Obecnie 1218 osób znajduje się w kazamatach Aleksandra Łukaszenki. Listę białoruskich więźniów politycznych prowadzi zdelegalizowane przez reżim centrum obrony praw człowieka Wiosna, na czele którego stoi skazany na dziesięć lat łagrów noblista Aleś Bialacki. Od niemal czterech lat czeka na uwolnienie. Podobnie jak skazany na osiem lat więzienia dziennikarz i jeden z liderów mniejszości polskiej Andrzej Poczobut, który odbył już połowę orzeczonej przez reżimowy sąd kary.
Czytaj więcej
Walczyli o polskość na Białorusi, reżim wsadzał ich do aresztów. Dzisiaj, będąc w Polsce, muszą walczyć o przetrwanie.

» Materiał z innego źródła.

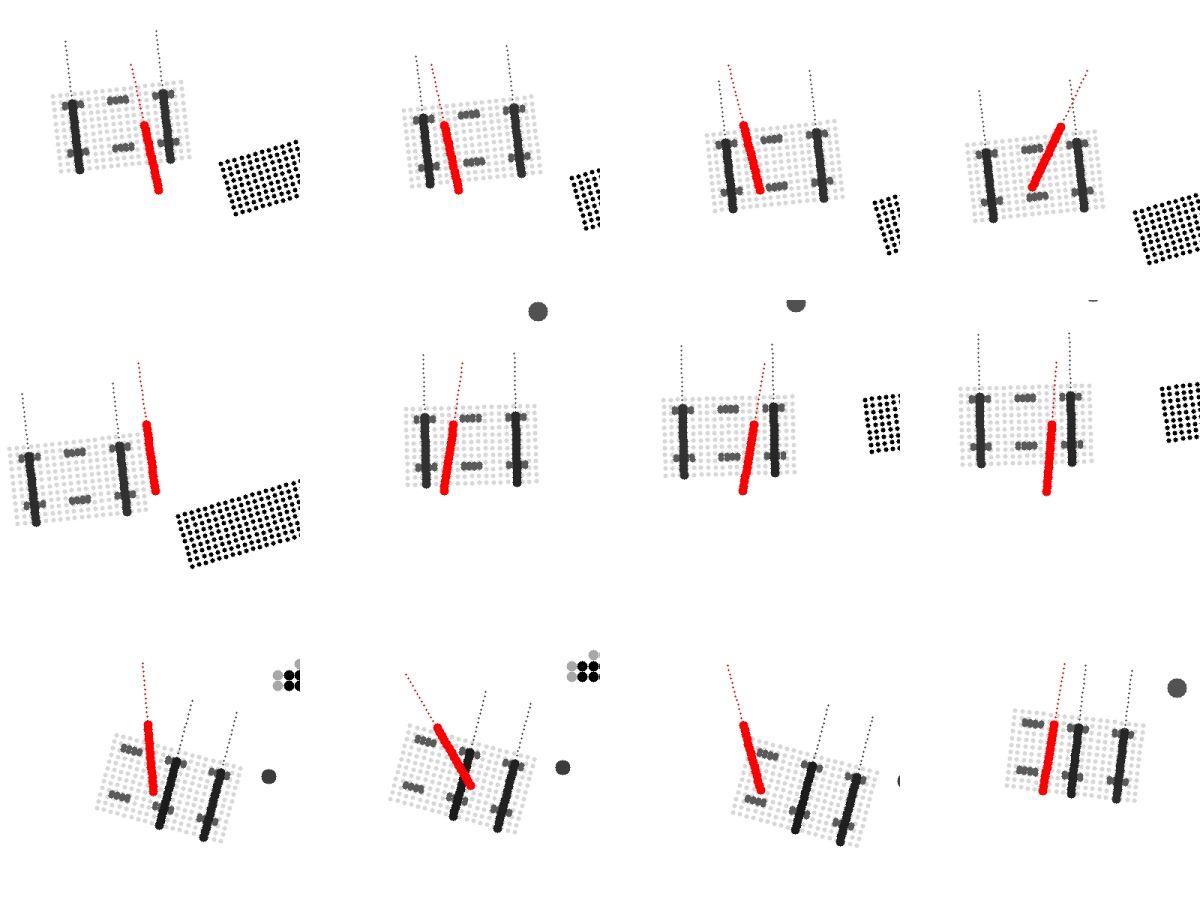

Za kratkami przebywa też wielu znanych przeciwników dyktatora, skazanych nawet na kilkanaście lat pozbawienia wolność. Po raz pierwszy pojawiła się szansa na ich uwolnienie, odkąd Łukaszenko sfałszował w 2020 roku wybory prezydenckie i rozpoczął bezprecedensowe represji. Wszystko za sprawą działań nowej amerykańskiej administracji, która zaangażowała się również w temat Białorusi.
Administracja Trumpa prowadzi rozmowy z Łukaszenką. Kogo uwolni reżim?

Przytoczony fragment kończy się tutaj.